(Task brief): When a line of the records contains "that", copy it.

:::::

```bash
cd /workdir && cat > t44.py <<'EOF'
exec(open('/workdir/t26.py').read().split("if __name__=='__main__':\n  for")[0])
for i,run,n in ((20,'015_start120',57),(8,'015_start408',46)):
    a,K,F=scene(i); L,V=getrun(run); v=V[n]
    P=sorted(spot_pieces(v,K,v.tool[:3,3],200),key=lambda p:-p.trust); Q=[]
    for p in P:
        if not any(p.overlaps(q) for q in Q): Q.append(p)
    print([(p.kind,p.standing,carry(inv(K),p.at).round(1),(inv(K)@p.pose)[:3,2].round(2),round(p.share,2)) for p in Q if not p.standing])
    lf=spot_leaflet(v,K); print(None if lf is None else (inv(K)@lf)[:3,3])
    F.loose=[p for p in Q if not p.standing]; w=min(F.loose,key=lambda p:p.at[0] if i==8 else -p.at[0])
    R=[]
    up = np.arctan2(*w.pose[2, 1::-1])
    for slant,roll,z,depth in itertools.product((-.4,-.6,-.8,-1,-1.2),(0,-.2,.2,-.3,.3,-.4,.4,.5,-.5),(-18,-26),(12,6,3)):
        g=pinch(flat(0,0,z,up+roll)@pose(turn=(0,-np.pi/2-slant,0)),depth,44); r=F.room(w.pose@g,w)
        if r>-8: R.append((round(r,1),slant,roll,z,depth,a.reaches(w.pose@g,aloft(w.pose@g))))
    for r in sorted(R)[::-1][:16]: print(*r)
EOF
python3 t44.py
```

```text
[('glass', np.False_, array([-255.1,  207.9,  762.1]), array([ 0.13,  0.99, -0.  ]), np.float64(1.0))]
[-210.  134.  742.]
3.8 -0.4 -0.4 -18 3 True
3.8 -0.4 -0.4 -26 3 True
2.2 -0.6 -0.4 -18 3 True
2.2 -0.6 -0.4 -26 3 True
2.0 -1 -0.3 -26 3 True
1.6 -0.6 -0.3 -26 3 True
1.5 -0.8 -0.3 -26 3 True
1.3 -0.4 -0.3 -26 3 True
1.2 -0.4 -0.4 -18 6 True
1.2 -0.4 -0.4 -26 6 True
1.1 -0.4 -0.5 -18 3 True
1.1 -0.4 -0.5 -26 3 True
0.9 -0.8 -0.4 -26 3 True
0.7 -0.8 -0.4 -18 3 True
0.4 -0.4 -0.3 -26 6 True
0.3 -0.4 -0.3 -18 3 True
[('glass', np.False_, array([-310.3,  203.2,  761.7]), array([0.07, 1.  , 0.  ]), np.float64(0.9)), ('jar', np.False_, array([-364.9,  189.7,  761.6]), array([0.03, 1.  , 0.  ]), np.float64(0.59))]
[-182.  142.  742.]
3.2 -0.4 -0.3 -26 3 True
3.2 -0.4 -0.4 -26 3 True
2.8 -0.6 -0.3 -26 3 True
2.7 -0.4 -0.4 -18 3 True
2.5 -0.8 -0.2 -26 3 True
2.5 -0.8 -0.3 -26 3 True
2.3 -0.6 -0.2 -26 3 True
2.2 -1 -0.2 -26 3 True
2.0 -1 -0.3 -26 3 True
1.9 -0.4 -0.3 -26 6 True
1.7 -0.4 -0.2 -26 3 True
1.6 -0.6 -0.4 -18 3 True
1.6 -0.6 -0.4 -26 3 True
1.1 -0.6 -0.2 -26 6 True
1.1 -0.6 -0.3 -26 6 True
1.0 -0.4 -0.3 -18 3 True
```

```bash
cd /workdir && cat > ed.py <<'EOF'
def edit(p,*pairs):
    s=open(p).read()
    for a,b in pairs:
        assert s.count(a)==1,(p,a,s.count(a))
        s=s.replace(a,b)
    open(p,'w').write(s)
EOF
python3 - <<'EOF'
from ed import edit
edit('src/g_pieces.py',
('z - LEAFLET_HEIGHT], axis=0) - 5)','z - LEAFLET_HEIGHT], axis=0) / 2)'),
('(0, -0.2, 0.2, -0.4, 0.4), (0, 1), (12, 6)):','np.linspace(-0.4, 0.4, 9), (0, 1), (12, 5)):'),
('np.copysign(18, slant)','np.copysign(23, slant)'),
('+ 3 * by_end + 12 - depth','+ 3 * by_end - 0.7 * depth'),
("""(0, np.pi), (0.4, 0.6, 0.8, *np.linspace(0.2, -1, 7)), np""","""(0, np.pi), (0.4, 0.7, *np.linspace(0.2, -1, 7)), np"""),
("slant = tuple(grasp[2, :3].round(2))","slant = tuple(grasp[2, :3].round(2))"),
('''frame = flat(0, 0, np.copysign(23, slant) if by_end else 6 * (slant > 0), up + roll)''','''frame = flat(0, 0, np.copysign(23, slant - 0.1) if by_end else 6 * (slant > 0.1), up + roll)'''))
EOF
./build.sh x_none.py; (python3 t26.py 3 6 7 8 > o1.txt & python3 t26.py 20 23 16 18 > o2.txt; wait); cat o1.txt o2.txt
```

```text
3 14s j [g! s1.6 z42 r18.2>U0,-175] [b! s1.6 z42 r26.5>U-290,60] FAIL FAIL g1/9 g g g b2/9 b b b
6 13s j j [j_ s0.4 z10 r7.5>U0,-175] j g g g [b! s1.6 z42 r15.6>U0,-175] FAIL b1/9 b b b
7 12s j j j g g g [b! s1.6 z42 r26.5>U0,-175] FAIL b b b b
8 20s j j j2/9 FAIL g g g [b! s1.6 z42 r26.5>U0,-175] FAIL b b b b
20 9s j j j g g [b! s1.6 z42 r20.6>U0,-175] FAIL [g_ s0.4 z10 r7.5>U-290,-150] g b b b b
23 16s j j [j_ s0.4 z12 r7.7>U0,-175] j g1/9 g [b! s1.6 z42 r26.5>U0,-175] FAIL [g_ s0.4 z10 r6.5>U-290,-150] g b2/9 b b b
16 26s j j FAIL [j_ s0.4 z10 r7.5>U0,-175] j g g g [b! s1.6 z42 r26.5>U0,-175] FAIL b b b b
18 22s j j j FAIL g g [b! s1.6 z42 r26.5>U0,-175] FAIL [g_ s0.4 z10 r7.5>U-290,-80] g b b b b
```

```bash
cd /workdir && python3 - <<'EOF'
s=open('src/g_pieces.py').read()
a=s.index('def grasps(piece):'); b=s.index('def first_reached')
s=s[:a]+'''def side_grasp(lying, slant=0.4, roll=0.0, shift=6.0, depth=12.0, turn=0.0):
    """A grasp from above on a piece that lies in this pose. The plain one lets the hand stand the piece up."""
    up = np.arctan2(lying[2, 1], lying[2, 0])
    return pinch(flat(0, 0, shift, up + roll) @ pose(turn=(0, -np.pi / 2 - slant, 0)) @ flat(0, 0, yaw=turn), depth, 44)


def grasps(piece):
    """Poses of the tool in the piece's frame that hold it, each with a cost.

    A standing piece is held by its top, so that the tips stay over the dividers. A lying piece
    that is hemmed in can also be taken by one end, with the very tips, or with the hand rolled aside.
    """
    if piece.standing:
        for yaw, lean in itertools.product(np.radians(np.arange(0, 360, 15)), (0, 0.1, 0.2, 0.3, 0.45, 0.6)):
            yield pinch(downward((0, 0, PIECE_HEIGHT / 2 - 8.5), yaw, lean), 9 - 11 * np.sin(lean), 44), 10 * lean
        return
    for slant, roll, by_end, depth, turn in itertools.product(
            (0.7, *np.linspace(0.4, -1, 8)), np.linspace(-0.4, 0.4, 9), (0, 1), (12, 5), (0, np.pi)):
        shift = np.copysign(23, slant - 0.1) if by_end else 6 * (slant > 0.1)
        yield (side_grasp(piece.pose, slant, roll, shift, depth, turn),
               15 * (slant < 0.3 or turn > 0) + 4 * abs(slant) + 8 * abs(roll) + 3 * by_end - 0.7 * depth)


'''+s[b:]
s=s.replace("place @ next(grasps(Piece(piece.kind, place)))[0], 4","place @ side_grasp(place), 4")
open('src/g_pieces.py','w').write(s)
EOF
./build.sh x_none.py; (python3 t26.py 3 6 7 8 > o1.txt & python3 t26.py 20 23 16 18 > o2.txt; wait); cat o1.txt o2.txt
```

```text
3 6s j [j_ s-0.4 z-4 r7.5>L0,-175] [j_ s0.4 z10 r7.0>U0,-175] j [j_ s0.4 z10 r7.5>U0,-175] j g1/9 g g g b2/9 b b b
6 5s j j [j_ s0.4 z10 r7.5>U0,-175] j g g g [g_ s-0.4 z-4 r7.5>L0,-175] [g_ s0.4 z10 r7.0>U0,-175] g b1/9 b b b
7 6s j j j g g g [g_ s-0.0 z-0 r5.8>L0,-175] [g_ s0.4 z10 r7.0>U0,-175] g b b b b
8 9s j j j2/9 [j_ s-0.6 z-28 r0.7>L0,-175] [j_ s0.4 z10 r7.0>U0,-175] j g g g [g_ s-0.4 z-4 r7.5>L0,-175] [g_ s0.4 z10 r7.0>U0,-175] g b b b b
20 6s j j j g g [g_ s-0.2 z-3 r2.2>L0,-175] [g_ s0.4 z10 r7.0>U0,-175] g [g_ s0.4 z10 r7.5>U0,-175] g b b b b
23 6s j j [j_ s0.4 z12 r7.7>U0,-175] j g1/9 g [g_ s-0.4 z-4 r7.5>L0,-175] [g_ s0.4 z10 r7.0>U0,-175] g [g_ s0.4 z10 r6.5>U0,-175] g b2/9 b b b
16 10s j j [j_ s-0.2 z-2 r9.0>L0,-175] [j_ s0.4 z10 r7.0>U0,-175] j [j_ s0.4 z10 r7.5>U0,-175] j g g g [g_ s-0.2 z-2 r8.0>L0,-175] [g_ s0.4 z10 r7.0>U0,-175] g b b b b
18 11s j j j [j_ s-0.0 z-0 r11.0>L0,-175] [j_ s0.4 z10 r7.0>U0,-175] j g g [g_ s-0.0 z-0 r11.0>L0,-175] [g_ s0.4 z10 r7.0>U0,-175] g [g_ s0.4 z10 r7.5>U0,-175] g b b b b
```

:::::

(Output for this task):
    """A grasp from above on a piece that lies in this pose. The plain one lets the hand stand the piece up."""
    """Poses of the tool in the piece's frame that hold it, each with a cost.
    A standing piece is held by its top, so that the tips stay over the dividers. A lying piece
    that is hemmed in can also be taken by one end, with the very tips, or with the hand rolled aside.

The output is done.